The various maps to be posted this week reveal a consistent developmental split within India, separating a zone of acute deprivation from areas of much greater social and economic development. The first map (above) presents a composite view of this basic divide, revealing a solid swath of territory across north-central India that lags behind the rest of the country. Southern India, Western India, and far northern India have exhibited rapid progress in recent decades, surging ahead of the north-center. The small states in far northeastern India, in contrast, show inconsistent patterns of development, with high and low scores jumbled together in an unpredictable way.

To be sure, different development indicators – per capita GDP, literacy, electrification, and so on – yield different maps, showing a number of interesting deviations from the general pattern outlined above. Such anomalies will be discussed as they come up. For starters, however, consider an indicator that closely follows India’s basic developmental split: underweight (i.e., inadequately nourished) women. As the accompanying map shows, every state within the “poverty belt” of the north-center shows higher levels of female malnutrition than any state elsewhere, with the single exception of little Tripura in the highly variable far northeast.

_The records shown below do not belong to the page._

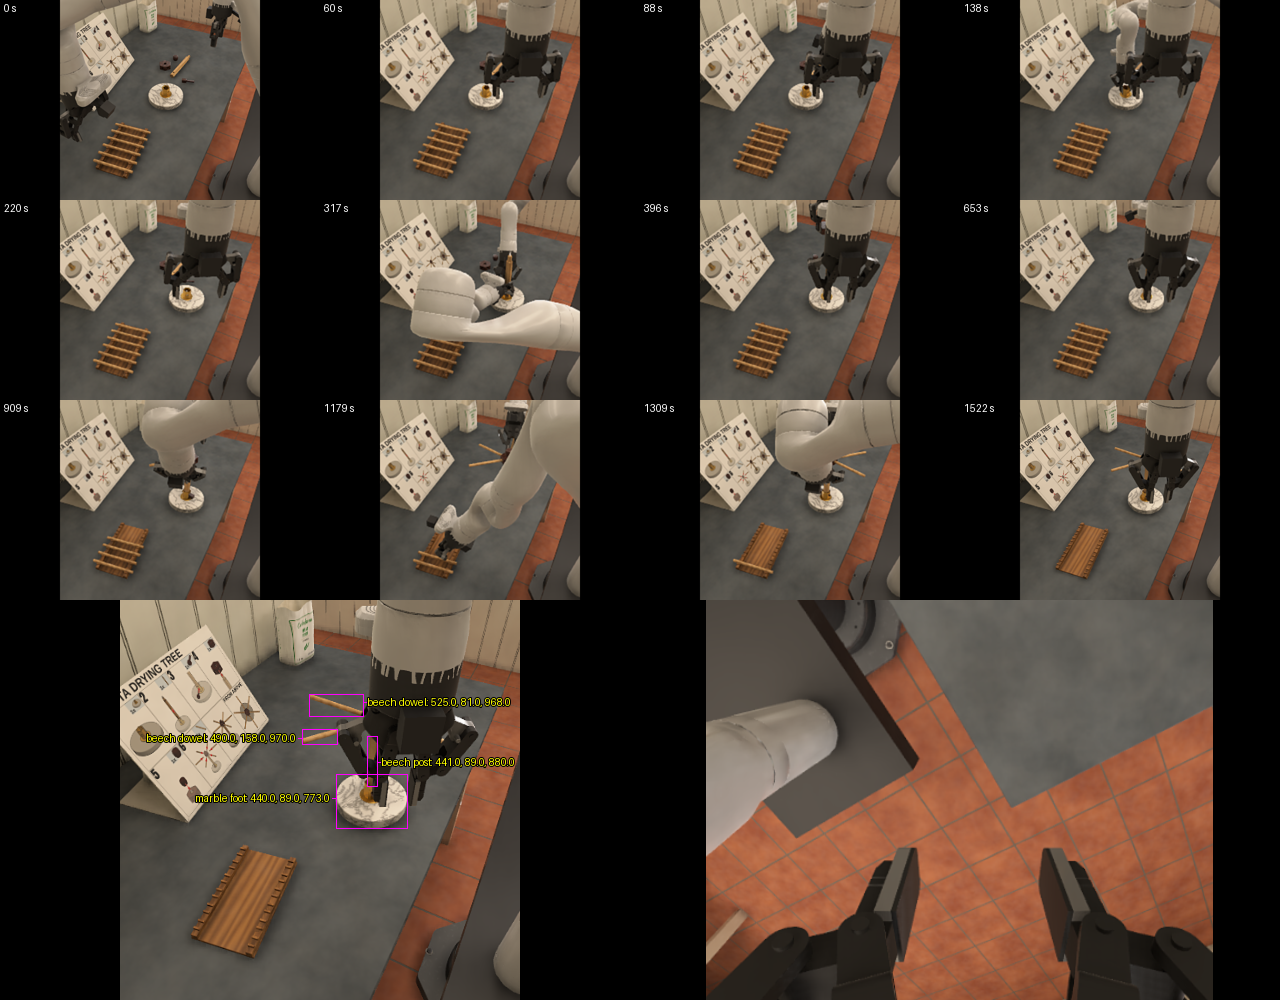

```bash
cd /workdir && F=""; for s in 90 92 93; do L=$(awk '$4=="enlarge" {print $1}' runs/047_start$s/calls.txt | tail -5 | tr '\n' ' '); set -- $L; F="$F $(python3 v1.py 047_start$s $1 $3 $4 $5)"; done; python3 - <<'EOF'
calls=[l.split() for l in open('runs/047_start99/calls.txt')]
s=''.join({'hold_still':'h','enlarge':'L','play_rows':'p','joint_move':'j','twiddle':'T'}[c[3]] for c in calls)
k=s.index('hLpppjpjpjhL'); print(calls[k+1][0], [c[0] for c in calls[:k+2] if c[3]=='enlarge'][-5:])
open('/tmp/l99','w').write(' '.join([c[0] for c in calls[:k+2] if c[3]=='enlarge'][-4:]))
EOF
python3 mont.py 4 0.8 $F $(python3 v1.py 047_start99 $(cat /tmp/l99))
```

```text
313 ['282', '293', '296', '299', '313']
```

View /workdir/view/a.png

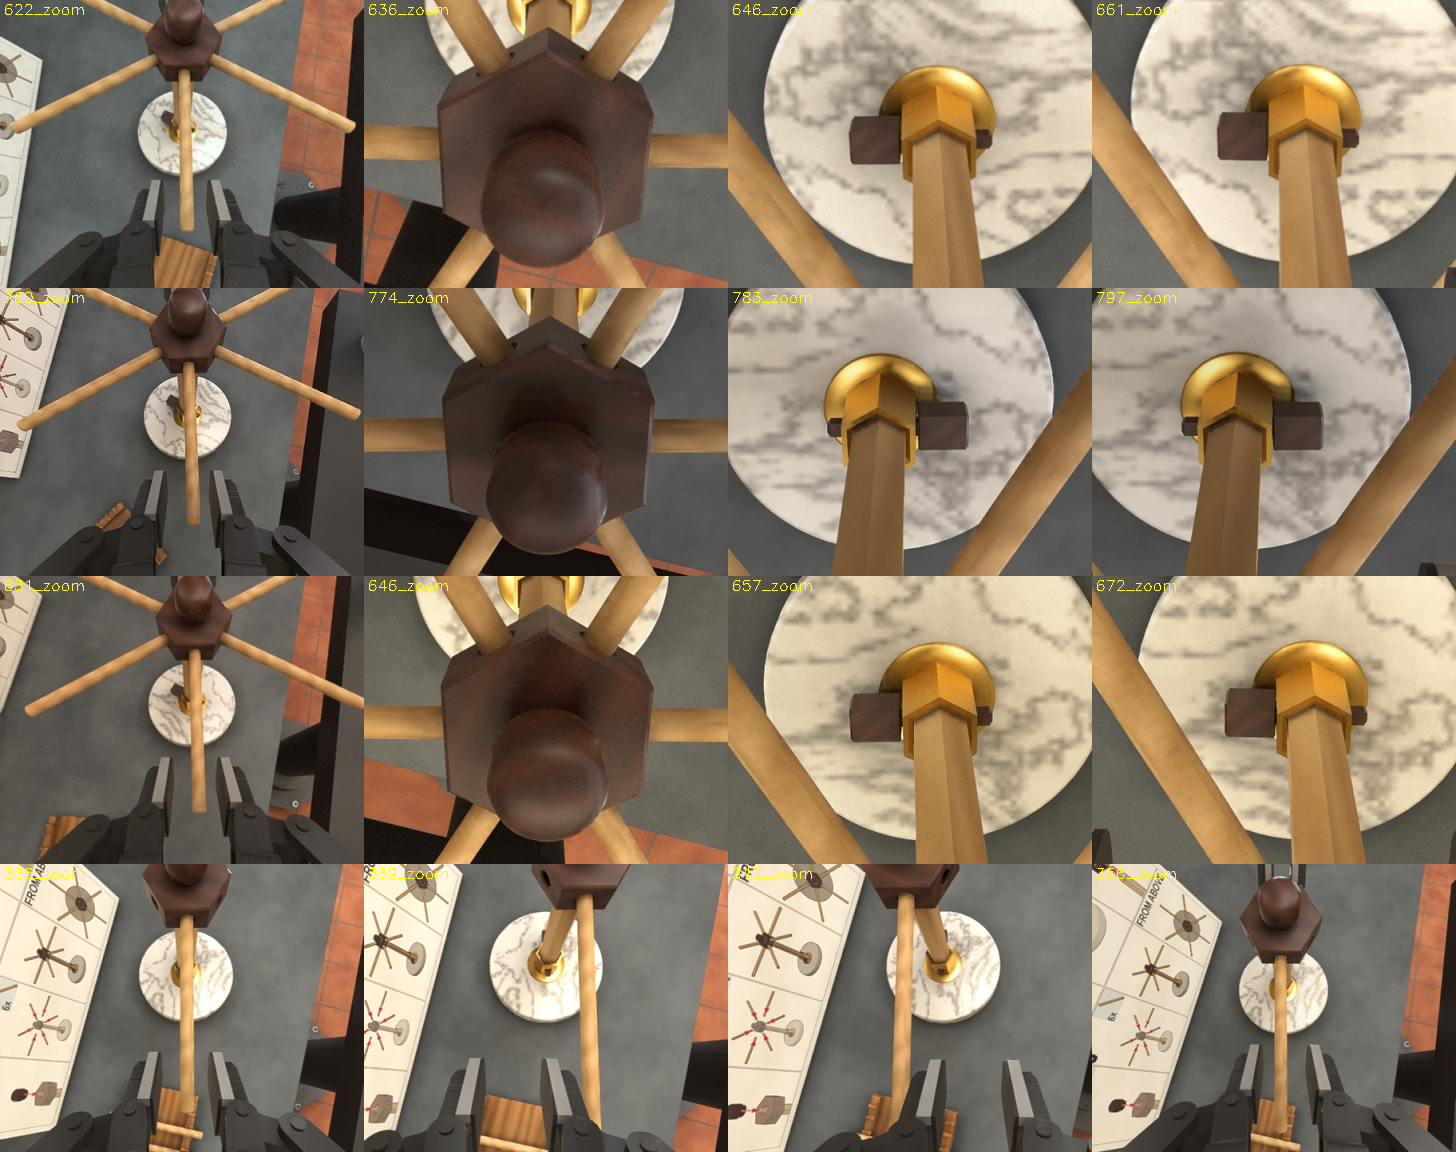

The causes and consequences of India’s developmental divide will be taken up in detail over the next few posts. As a historical note, it is important to note that the current map represents an inversion of the traditional norm. Over the ages, north-central India has formed the political, demographic, and economic core zone of the subcontinent. In particular, wealth and power were concentrated in the middle and lower Ganges Valley, a zone of fertile soil, abundant moisture, and easy transportation. Today this area, comprising the states of Uttar Pradesh and Bihar, is India’s – and hence the world’s – heart of poverty.